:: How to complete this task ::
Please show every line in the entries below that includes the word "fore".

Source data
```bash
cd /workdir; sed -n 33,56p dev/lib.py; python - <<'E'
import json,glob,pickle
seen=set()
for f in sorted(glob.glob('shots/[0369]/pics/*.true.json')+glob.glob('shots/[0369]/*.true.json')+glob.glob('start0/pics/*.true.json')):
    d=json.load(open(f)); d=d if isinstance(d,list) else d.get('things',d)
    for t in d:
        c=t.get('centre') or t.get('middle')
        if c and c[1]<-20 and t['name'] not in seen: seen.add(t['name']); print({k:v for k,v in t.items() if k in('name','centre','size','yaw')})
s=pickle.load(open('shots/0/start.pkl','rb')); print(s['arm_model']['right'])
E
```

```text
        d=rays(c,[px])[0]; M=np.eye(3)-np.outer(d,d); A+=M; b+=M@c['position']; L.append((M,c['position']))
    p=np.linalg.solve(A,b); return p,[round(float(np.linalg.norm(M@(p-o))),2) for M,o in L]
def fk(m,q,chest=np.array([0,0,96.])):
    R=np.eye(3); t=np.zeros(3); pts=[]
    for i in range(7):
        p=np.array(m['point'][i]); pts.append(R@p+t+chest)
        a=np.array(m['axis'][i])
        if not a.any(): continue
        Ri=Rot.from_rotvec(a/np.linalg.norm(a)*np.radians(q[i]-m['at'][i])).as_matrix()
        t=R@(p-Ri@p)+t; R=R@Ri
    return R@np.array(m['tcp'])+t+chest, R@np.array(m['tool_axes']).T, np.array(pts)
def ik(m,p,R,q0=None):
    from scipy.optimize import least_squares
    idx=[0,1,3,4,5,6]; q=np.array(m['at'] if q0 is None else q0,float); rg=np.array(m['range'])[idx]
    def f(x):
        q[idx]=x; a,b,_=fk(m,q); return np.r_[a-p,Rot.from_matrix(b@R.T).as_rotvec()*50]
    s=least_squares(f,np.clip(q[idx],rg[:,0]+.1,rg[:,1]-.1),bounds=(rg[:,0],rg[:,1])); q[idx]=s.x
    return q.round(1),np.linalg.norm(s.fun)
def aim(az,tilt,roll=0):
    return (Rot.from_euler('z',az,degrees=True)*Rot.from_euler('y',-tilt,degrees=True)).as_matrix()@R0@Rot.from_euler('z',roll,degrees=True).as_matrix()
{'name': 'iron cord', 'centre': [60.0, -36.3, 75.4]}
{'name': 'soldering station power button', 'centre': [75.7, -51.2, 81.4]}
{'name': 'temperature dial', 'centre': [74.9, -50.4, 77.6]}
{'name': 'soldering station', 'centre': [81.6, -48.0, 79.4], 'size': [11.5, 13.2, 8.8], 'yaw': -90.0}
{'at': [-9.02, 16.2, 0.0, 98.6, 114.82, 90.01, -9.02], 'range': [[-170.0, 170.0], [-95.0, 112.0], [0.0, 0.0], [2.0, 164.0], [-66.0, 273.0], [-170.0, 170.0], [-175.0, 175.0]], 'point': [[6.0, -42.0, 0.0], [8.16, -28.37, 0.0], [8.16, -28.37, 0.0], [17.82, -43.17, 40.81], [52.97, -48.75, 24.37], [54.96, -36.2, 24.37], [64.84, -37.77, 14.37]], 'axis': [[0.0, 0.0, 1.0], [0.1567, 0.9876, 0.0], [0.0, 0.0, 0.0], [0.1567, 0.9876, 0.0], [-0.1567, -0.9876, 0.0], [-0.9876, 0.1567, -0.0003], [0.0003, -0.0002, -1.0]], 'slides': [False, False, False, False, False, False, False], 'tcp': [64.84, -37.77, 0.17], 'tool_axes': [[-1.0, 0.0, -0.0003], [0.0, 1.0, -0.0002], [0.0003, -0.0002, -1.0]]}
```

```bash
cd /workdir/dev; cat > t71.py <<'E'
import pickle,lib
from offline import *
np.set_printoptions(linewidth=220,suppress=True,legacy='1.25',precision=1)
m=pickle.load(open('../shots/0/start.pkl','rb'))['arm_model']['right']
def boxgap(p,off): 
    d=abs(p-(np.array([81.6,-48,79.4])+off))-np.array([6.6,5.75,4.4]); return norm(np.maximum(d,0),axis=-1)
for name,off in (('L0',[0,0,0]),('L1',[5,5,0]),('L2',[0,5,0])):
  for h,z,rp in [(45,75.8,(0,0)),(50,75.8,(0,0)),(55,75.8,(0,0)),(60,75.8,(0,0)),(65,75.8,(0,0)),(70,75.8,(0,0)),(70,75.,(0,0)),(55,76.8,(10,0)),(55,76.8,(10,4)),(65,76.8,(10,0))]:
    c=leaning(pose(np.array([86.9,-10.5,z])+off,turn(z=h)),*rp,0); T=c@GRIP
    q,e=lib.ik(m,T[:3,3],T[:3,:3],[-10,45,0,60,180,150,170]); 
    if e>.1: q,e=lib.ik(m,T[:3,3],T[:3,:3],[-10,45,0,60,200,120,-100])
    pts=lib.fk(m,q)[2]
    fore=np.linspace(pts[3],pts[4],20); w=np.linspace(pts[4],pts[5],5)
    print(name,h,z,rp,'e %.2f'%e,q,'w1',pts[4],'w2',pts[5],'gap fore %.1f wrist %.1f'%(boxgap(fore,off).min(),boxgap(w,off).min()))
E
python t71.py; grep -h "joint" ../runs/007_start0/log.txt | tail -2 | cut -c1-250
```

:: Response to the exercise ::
    fore=np.linspace(pts[3],pts[4],20); w=np.linspace(pts[4],pts[5],5)
    print(name,h,z,rp,'e %.2f'%e,q,'w1',pts[4],'w2',pts[5],'gap fore %.1f wrist %.1f'%(boxgap(fore,off).min(),boxgap(w,off).min()))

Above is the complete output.